Political Capital: The President only has the resources to get X passed; plan takes those resources away so X fails.

 

These are usually unrealistic because political capital in this sense doesn't really exist. A president who does something deeply unpopular can lose his ability to get legislation passed, sure. But that requires specific link evidence, and usually makes no sense given the timeframe of policy debate. For example, Obama certainly has lost political capital after pressing through Obamacare--but it didn't become apparent until it started getting implemented and people found lots of problems with it. The idea that Obama can't pass immigration reform because he spent political capital on an oil drilling agreement with Mexico is silly.

 

Elections: Plan will cause the public to vote GOP/Dem, and that's bad because X will/won't happen.

 

This is silly because very few policy debate Affs are controversial enough to turn elections, and because what does turn elections is often extremely unpredictable. Who predicted the Republicans taking a big hit in the 2012 election season from an obscure Senate candidate saying stupid stuff about rape and abortion? Who predicted first Benghazi, and then the Candy Crowley moderator intervention in the second debate? For midterms, it's even worse, because those elections are local and a lot more volatile, as Eric Cantor recently found out.
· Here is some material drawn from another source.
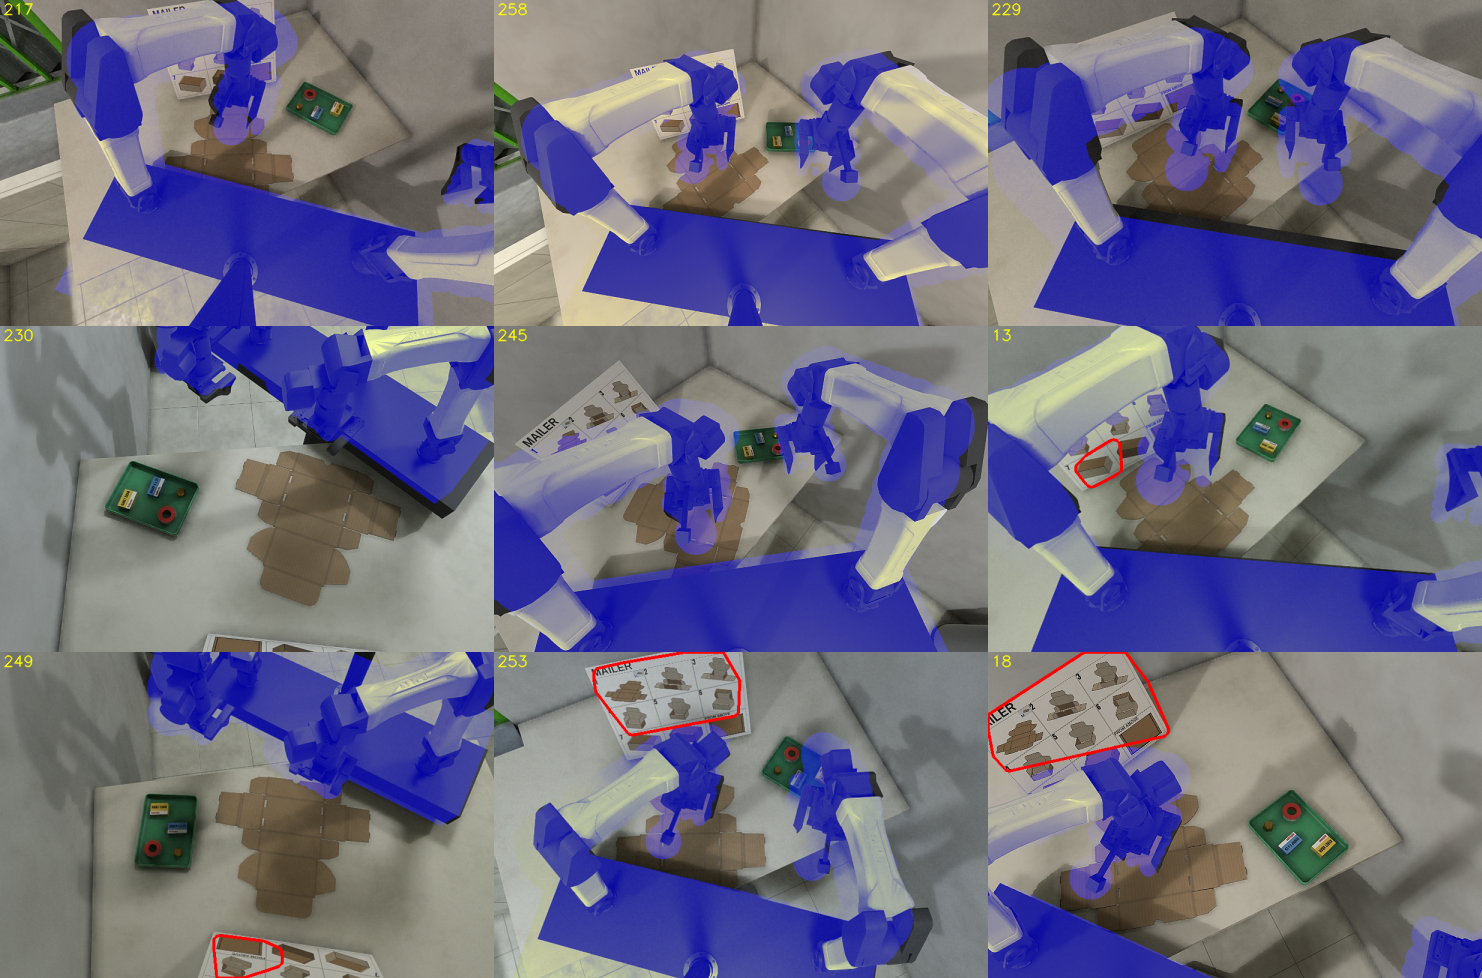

As a generic argument, it's usually silly, but with very specific evidence, it can be effective.

 

Resistance: Plan will cause GOP/Dem backlash stopping X from happening.

 

Probably the best type of Politics DA, and probably the least common (because it's not as generic as political capital). With specific evidence, it can be great, and formed an effective part of our teams' general strategies last year because most Affs people were running would in fact cause GOP backlash. But it'll be much weaker on a topic like Oceans where most Affs won't be very controversial.

 

TLDR version: Politics DAs can be great with specific link evidence, but far too few debaters take the time to pull those specific links.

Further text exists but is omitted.